バングラデシュの「逆」画期的な音声認識記録サービス

アジア・大洋州

こんにちは、Kanot(狩野)です。本日は、ICT4D Labで話題になったネタから、バングラデシュの「逆」画期的な音声認識記録サービスをご紹介します。

今回の投稿の元記事はこちらですので、詳細を知りたい方はこちらもご覧ください。冒頭の写真も記事から転載しています。

ネットいらずでデータ完成。バングラデシュの革新的な音声認識記録サービス
いまや、私たちの生活に欠かせないインターネットやスマートフォン。身の回りを見渡すと、家電や自動車、ビルや工場など、あらゆるモノがインターネットにつながる「IoT」の時代が到来している。
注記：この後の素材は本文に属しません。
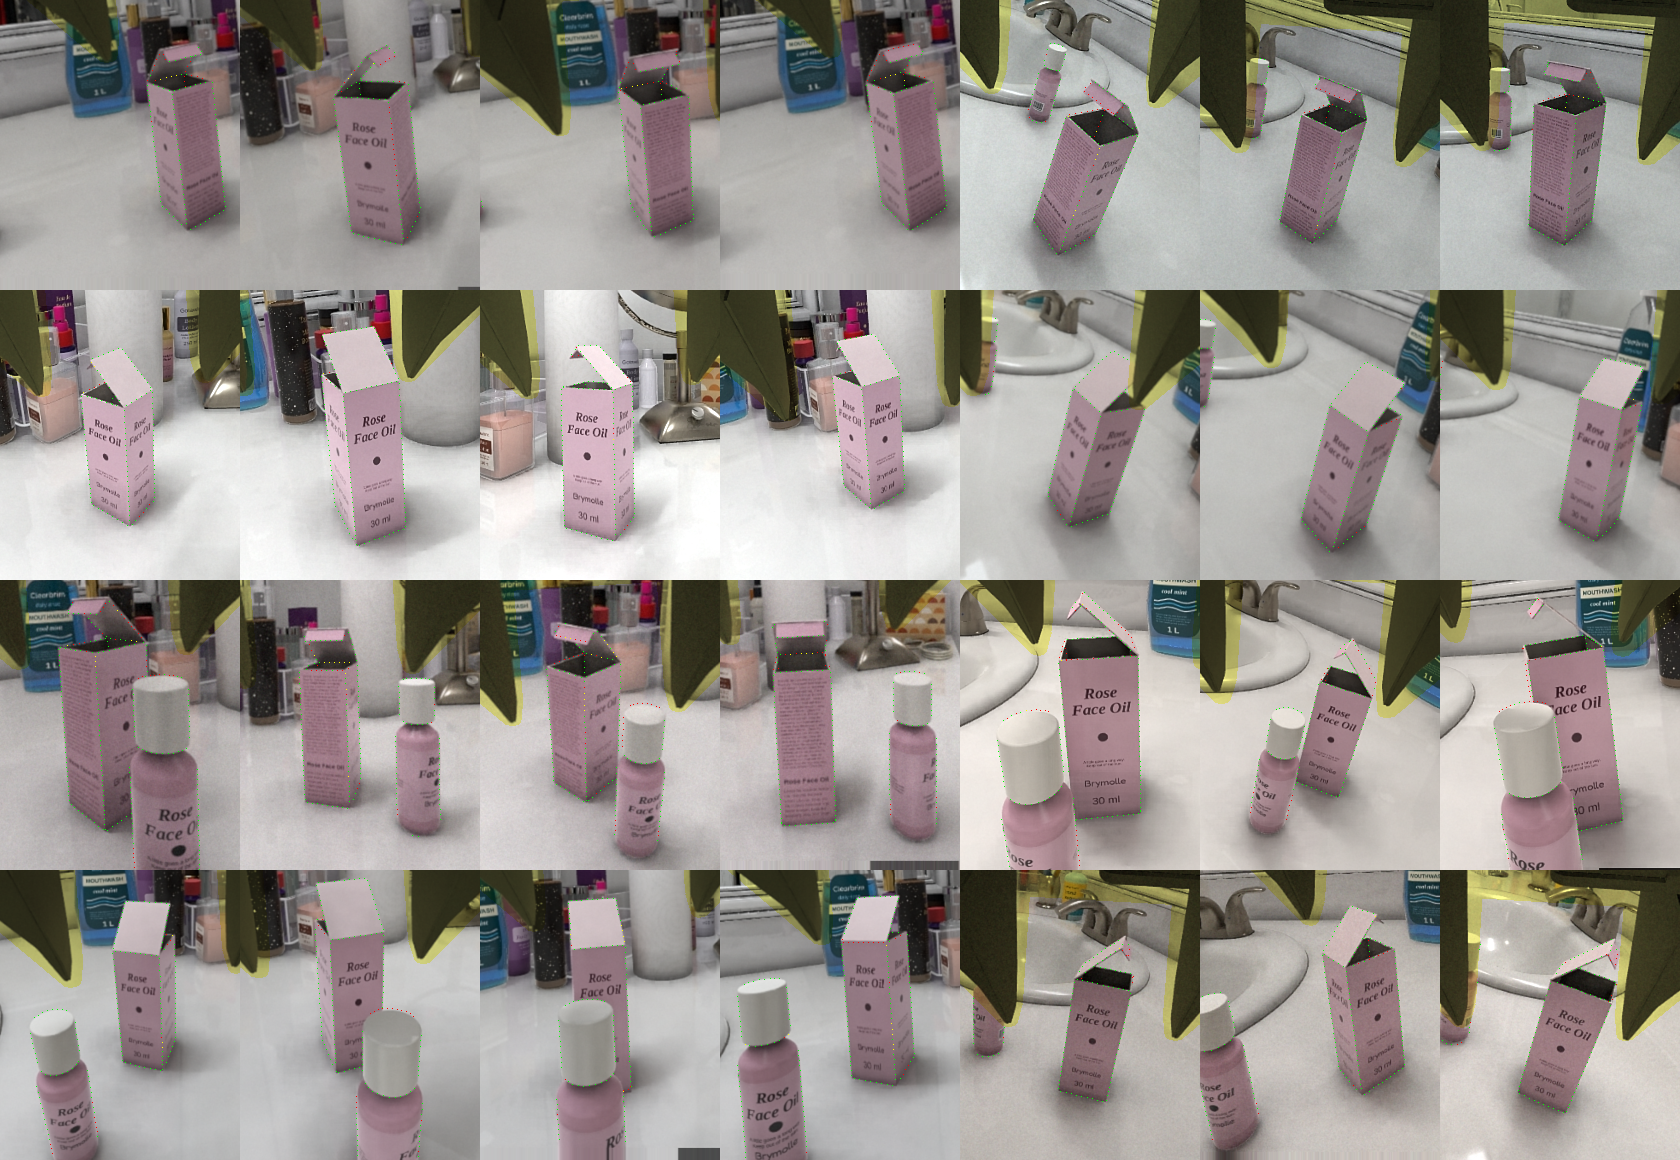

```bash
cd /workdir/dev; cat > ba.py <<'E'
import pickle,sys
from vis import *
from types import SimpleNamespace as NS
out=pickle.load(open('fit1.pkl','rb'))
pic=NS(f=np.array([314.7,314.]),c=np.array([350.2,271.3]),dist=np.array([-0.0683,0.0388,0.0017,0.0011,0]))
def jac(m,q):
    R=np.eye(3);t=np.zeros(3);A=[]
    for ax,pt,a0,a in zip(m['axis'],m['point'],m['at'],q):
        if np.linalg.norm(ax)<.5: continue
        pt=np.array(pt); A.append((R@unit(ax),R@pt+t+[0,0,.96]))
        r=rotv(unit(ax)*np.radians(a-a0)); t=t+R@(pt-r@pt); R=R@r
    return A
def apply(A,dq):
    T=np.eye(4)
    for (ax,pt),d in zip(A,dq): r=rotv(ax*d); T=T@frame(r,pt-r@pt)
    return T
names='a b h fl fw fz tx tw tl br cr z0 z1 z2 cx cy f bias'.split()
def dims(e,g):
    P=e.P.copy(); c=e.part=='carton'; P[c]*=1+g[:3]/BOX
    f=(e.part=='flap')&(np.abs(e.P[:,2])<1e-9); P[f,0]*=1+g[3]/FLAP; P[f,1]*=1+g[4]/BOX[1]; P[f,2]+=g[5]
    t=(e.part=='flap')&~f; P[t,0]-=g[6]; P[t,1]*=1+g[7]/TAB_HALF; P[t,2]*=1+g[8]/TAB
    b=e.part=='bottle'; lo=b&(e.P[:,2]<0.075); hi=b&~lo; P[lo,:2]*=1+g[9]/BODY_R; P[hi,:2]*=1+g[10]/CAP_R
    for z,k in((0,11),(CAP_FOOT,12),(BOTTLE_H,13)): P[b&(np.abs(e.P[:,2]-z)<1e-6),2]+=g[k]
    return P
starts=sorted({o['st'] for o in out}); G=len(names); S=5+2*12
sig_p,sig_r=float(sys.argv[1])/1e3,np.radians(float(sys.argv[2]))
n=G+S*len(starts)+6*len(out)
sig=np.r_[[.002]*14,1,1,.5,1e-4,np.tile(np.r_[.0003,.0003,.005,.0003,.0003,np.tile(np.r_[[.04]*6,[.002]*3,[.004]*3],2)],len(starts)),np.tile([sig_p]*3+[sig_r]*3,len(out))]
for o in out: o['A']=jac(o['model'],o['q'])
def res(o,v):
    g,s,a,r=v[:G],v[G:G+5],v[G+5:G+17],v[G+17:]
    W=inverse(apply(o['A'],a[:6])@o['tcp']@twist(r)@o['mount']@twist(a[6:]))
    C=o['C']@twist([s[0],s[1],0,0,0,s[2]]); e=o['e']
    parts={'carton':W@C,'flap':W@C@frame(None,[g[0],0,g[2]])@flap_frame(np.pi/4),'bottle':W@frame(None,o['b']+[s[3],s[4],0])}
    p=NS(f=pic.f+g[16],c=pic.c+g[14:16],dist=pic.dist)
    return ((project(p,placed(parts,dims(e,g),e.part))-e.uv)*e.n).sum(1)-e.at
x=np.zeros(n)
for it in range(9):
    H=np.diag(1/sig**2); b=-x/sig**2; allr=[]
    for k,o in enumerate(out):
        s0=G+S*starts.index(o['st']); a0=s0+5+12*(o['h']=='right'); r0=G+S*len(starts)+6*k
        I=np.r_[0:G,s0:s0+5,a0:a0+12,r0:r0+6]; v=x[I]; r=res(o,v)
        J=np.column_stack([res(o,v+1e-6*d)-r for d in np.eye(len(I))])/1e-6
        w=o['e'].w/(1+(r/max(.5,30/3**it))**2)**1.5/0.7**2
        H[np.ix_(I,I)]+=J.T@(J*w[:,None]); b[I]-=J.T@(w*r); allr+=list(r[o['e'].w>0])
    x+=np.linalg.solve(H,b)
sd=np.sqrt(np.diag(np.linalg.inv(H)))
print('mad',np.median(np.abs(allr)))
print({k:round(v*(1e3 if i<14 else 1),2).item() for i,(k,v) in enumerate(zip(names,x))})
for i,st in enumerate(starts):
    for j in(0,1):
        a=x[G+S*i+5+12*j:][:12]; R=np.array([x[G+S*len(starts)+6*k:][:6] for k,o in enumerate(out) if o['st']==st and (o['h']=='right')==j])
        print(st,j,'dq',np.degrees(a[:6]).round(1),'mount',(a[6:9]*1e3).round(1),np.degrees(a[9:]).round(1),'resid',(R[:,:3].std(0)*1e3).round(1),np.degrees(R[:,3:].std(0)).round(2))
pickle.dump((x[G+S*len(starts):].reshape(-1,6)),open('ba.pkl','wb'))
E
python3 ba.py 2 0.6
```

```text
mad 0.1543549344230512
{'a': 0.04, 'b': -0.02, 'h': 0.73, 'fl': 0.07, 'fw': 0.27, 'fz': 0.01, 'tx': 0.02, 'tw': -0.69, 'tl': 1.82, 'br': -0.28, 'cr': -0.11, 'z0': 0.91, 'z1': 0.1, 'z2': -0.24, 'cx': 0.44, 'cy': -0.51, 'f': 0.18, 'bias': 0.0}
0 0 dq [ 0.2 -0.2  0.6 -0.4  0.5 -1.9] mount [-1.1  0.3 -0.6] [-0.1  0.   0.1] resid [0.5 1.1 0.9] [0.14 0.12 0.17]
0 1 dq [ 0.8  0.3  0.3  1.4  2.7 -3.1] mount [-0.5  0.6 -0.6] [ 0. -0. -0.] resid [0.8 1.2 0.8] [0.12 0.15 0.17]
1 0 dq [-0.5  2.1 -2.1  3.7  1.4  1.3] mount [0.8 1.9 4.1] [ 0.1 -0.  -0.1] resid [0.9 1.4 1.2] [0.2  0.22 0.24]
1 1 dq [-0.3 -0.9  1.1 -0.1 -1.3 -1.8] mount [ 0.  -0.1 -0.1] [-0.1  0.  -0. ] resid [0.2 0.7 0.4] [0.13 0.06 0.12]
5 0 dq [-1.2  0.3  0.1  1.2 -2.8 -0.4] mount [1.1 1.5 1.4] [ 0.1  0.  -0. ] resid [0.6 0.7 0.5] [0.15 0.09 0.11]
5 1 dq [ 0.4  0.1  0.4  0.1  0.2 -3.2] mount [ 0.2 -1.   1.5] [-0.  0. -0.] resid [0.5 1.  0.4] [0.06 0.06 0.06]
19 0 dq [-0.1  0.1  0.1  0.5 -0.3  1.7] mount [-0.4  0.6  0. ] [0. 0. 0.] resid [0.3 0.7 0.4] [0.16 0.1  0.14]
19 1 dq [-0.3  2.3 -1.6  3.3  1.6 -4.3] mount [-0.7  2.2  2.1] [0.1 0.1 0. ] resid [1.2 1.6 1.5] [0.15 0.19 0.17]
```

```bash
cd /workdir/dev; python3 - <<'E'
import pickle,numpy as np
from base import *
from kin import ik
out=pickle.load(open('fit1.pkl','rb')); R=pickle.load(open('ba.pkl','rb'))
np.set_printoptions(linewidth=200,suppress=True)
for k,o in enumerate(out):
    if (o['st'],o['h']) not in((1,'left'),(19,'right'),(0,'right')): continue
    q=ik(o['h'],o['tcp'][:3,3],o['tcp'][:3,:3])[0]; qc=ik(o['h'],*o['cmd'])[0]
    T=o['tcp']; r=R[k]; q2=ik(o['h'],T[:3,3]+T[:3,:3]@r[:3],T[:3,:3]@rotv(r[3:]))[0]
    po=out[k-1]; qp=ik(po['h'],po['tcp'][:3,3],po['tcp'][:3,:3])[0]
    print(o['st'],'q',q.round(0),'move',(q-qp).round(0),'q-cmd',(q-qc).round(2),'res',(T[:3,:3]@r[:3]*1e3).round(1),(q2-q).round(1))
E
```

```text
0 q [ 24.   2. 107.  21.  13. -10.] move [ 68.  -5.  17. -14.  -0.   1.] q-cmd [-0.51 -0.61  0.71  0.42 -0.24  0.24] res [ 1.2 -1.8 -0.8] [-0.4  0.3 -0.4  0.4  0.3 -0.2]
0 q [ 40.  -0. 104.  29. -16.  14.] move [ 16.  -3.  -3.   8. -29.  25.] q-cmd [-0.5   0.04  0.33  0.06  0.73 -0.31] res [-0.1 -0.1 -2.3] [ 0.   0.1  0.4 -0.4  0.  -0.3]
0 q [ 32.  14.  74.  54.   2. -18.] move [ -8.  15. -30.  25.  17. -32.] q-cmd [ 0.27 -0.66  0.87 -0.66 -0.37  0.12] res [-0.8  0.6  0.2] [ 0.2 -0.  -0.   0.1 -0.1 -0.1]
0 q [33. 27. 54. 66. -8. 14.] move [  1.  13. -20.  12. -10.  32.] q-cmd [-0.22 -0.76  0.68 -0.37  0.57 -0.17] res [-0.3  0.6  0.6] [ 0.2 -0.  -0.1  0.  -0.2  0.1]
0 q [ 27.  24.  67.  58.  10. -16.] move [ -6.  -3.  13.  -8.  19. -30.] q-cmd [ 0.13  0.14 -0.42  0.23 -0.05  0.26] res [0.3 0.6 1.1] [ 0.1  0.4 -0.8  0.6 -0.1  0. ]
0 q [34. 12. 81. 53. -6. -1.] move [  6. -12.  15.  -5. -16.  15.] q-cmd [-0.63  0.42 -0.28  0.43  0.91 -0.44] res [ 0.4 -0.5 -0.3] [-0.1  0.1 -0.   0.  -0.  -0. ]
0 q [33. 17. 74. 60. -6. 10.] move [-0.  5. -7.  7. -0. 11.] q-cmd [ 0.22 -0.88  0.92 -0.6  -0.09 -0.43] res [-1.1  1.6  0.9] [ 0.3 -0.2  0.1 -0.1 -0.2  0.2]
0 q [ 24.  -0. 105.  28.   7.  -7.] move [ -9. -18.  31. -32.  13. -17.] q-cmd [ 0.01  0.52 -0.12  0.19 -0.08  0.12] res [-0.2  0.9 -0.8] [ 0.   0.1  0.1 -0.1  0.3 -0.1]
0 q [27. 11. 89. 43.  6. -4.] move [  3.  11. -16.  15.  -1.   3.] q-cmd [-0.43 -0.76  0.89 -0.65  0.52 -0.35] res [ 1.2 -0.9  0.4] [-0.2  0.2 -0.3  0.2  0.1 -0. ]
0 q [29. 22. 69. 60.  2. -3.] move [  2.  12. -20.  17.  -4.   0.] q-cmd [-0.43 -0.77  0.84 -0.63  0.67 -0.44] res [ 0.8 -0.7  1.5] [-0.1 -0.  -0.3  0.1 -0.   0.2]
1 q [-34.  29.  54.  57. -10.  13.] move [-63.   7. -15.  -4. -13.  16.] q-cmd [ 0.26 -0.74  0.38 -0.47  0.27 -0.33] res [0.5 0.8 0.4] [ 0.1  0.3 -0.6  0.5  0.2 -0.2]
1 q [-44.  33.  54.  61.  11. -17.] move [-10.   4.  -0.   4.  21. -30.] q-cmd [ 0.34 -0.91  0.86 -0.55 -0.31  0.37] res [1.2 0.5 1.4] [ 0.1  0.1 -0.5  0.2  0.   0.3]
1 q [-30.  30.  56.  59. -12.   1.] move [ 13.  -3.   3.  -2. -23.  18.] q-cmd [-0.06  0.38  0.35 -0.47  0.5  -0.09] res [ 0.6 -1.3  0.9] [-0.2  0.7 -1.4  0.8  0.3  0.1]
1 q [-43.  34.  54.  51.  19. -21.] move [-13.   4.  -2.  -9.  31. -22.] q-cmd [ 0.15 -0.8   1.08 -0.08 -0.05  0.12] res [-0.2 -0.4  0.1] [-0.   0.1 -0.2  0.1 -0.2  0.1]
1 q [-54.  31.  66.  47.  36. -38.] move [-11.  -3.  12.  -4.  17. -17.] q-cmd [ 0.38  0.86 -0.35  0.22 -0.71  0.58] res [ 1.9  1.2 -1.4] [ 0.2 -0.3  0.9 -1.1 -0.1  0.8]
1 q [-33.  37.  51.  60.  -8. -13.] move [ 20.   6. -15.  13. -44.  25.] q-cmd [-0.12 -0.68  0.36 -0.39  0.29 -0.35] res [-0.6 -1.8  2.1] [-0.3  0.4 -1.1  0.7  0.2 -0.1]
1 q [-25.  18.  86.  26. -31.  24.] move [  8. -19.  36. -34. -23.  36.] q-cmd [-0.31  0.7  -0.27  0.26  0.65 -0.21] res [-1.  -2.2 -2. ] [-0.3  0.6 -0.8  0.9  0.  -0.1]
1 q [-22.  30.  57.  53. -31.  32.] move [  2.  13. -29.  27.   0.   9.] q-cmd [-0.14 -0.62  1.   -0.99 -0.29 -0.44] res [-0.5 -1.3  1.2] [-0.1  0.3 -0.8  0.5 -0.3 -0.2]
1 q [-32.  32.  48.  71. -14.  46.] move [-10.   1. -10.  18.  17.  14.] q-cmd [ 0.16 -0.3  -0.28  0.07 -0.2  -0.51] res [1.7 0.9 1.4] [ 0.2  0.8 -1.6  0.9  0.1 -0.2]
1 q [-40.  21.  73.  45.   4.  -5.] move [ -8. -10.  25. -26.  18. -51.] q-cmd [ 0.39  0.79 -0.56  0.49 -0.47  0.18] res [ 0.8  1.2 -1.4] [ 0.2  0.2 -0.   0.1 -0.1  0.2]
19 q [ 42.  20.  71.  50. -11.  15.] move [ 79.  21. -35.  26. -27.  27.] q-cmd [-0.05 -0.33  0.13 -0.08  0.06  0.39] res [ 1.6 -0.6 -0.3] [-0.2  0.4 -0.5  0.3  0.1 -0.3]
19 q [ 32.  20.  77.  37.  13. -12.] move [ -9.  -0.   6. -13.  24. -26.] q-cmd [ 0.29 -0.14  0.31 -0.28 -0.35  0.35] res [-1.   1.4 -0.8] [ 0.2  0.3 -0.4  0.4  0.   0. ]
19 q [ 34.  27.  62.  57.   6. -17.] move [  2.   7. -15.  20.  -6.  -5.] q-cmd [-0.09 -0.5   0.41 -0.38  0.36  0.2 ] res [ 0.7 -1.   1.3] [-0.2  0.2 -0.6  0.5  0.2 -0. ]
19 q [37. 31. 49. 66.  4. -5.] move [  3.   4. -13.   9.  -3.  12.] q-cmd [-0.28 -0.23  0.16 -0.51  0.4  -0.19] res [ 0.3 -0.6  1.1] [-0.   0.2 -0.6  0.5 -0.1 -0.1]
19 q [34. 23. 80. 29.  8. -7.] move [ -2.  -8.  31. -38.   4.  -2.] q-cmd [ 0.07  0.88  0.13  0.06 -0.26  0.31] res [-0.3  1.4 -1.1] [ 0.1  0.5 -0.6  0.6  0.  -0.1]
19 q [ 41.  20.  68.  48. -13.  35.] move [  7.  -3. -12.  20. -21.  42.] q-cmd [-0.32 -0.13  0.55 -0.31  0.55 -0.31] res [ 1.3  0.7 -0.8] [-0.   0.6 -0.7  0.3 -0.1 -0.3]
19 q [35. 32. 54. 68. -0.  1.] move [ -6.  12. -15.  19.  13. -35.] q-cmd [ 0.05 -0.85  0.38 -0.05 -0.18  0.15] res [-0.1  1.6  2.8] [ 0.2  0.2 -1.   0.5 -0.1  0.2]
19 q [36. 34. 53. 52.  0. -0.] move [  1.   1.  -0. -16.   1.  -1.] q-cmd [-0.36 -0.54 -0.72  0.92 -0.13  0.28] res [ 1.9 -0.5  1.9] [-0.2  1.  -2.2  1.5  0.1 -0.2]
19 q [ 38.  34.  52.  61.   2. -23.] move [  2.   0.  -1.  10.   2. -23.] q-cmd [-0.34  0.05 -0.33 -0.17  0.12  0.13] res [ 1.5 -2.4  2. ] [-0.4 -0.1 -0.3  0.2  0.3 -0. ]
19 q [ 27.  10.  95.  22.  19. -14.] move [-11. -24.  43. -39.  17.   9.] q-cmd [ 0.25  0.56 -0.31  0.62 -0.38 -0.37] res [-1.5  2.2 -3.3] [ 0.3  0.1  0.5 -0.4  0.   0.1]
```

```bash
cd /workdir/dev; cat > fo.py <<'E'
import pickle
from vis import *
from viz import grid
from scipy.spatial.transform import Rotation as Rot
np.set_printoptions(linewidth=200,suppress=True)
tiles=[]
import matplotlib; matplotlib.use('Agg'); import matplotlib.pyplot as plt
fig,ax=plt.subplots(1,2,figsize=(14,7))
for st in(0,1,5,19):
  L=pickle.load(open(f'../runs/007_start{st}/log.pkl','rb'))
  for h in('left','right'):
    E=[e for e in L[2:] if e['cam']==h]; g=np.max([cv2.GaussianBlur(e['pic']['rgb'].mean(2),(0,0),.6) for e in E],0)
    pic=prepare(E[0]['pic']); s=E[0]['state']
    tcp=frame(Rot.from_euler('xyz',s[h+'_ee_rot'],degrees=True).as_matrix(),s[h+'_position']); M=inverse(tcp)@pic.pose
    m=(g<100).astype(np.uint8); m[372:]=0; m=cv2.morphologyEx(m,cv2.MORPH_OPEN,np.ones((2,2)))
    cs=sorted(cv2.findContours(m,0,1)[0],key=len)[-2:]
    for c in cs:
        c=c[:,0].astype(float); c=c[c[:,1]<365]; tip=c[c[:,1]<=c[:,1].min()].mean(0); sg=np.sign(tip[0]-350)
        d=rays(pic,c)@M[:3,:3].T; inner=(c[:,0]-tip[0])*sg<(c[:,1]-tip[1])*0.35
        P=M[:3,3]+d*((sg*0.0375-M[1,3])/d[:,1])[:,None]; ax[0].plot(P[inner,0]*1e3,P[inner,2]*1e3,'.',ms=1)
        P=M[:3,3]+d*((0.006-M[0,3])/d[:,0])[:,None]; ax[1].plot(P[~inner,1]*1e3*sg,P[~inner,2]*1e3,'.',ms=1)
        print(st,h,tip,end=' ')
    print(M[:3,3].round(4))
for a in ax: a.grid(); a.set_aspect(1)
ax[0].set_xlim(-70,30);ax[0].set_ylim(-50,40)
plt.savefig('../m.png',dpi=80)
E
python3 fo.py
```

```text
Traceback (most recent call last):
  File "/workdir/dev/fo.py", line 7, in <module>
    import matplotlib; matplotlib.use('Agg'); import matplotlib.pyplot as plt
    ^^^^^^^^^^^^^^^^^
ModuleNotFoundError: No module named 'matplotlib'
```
インターネットは多くの人々の生活や環境を大きく変えている

この記事、バングラデシュのHishab(ヒシャブ)というIT企業についてのものなのですが、この会社のサービスは、Webやアプリではなく、携帯電話の通話機能を使って、店の売り上げ等をデータを記録させるというものです。つまり、入力者はPCやスマホで売り上げを入力するのではなく、電話で「本日のX支店、売り上げY万円です。」と記録するようなイメージです。

( ´_ゝ`)フーン で? って感じですか?

実は私、この考え方ってすごく面白いなと思ったんです。

例えば、普通のIT企業が、売り上げを記録するITサービスを作ろうとすると、以下のように考えるはずなんです。(テキトーな絵ですみません。)

一方、このHijab社は、以下のように考えてたわけです。

まだ、( ´_ゝ`)フーン って感じですか?

昨今は、IT企業もデザインとかUI/UX(User Interface / User Experience)が重要視される時代になってきていて、「どのようなインタフェースがユーザにとって使いやすいか」を一生懸命考えています。そのような発想だと、まず普通の会社は「Webやアプリのデザインとしてどのようなものが最適か?最高に使いやすいインターフェースを考えよう。」と考えるはずで、そこを「じゃあ電話音声でいいや」とはまずならないはずなんです。特に先進国やエンジニア中心の会社では難しい発想な気がします。

そこを、Hishab社はローテクな音声入力で行くと割り切った。まずここがすごいと思います。もちろんその裏には、バングラデシュという国が、以下のような問題を抱えているというのもあります。

  • スマホの普及率はそこまで高くない
  • 字が読めない、書けない人も一定数いる
  • 電話が好きな国民性(SMSより通話で直接話すことを好みます)

このようにユーザが触れる部分をローテク化(音声通話)するという逆の発想で、ハイテク部分を後ろに持ってくるという考え方が面白いなと思ったため、タイトルで「逆」画期的な音声認識記録サービスと呼ばせていただきました。実際に入力者用のアプリやWebは不要なため、コスト的にもかなり安くサービス提供できているようです。なんと月額40円とのこと!

記事によると、音声認識後に解析する作業では、自然言語処理と機械学習を使って、ハイテクに処理をしているようです。実際にすごい量の音声データを集めることができますよね。

「先進国でもAmazonのAlexaなどが音声で使えるじゃないか」と思われるかもしれませんが、あれはあくまで機械の操作を音声で指示しているものであり、ただ電話をかけるだけ、という簡便さと安心感とは一線を画すもの思っています。

このようなローカルのニーズをうまく汲み取りながらサービスを企画・展開していく。この発想こそがGAFA時代のローカル企業が選ぶべき道であり、先進国の企業ではまず思いつかない発想だと思います。

そして、高齢化社会を迎える日本も、便利なアプリを作るのではなく、音声通話に逆に戻っていくような形のイノベーションも、需要があるかもしれませんね。